To measure the impact that real politics has on a city, it is enough to compare the evolution taken in the last decade by Vigo and Ourense. The development of both intermodal stations, with their scandalous differences, exemplifies the extent to which it influences having politicians who assert themselves with courage in the face of any partisan interest or, on the contrary, suffer from a kind of timid non-leaders who are experts in splashing between shipwrecks. And that is why Vialia was inaugurated on September 30 within the gleaming design of Thom Mayne while the capital of Ourense will receive the AVE in an emaciated train station, with no date for its reform and with a bus terminal that does not exceed the qualification of sad stopping point with spacious docks.

It causes healthy envy to visit the modern bus terminal in Santiago or to reflect on how Vigo, without having a date for the arrival of the High Speed, has overcome the intrinsic obstacles to a work of more than 200 million euros, adding the involvement of three administrations -Concello , Xunta and Adif- of different political color: the result meets the objective of intermodality while moving the economy, recovering public space and solving urban problems thinking about tomorrow. Any resemblance to what Ourense suffered is a coincidence. Because the earthquake of Operation Pokemon, the change in La Moncloa and the economic wounds ended Norman Foster’s original plan and from there, the different political cycles and alternations have only come to draw the painful historical neglect suffered by this province and the no interest of the Ourense deputies of the PP and PSOE to claim their land beyond the clichés of each electoral campaign.
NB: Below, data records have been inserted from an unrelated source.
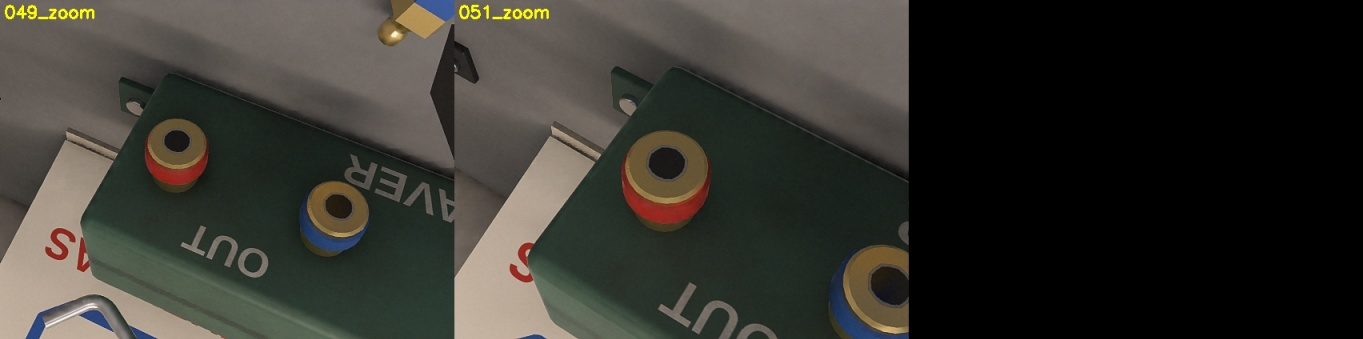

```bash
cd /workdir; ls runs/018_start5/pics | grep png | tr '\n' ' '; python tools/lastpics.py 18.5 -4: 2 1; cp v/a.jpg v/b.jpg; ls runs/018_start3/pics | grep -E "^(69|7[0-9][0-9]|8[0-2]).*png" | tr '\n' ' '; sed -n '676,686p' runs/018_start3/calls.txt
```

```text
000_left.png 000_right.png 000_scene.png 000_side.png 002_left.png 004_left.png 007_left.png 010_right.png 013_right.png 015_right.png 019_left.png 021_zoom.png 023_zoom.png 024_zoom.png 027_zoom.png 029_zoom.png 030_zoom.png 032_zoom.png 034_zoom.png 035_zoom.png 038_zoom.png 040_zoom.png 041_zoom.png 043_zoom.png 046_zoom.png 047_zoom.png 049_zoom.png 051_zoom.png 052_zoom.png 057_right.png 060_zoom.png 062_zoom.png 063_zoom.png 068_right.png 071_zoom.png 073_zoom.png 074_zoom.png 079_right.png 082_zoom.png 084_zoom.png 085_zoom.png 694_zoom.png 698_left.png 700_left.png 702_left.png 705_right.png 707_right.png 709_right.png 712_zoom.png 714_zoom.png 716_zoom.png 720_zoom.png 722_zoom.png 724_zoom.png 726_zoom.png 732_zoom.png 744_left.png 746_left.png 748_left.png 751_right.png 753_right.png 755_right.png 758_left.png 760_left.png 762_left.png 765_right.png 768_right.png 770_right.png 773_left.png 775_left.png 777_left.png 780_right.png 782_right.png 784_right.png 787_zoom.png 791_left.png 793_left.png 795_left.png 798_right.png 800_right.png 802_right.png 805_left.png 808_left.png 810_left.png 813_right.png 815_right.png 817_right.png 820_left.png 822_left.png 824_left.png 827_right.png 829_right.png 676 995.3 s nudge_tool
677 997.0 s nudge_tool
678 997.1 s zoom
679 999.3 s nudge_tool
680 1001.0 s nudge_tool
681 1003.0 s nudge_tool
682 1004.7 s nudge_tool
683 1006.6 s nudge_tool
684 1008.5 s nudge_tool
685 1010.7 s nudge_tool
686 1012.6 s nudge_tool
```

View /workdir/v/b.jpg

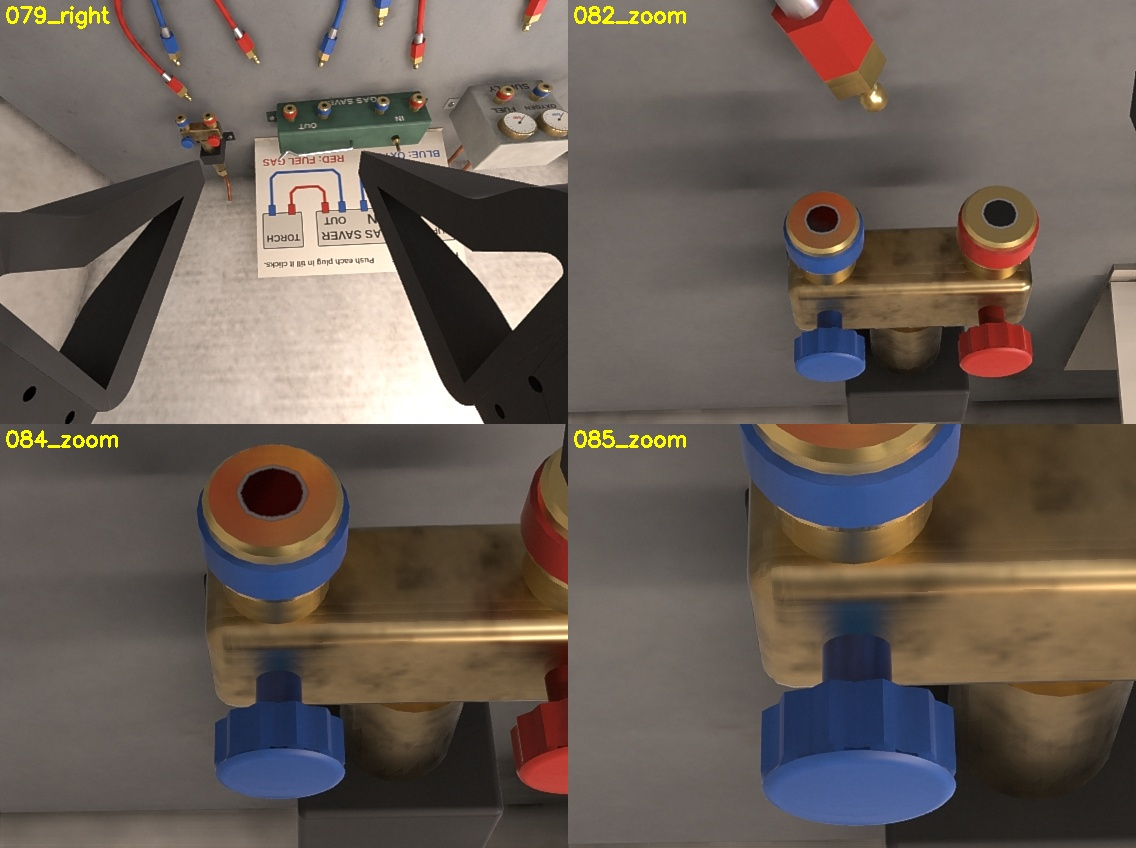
It is a fact that we are still very far from effective territorial policies, but these unfair dynamics cannot divert the focus today: if the people of Ourense have learned something in recent years, it is that it is an illusion to wait for an external rescue if politicians in your local sphere they have already resigned before any kind of common defense of strategic projects. The drift of the intermodal portrays how we have gotten here, with a completely sterile carousel, the former mayor Jesús Vázquez trying to defend the indefensible, councilors alternating positions according to their survival instinct and the current councilor giving unusual swings -to ask for a station of “100 million” to say that he did not mind giving it up in exchange for the direct connection with Vigo-. Ultimately, what to expect from politicians unable even to process the donation of a 120-seat nursing home.

Gonzalo Pérez Jácome now suffers from the mud he created and from which he fed for so long. But unfortunately the problem is already spreading to the government group and the opposition. This feeling of having hit rock bottom permeates the bones of a city that seems to be dwindling day by day in the face of the vitality of other municipalities. Most social actors are surprisingly mute in a city that went from disenchantment to resignation, and from there to drowsiness. Murcia, for example, achieved with protests the burial of the AVE to avoid the isolation of the southern neighborhoods of the city while Ourense saw how its patience has only been the prelude to more delays and non-compliance. After so many historical headlines and grandiose adjectives about what was to be the “great central station of Galicia”, reality has left a shaved project, full of lost opportunities in the economic and urban plan – to the dividing scar of A Ponte and Or Vinteún will be joined by a wall on Avenida de Marín- and that borders on a lack of ambition in the face of the repowering of Ourense on the railway map.

In 2010, this newspaper titled an informative conference on the AVE, stating “Ourense is still looking for its new station.” Eleven years later, he still hasn’t found it. Nor to leaders capable of taking the city into the future.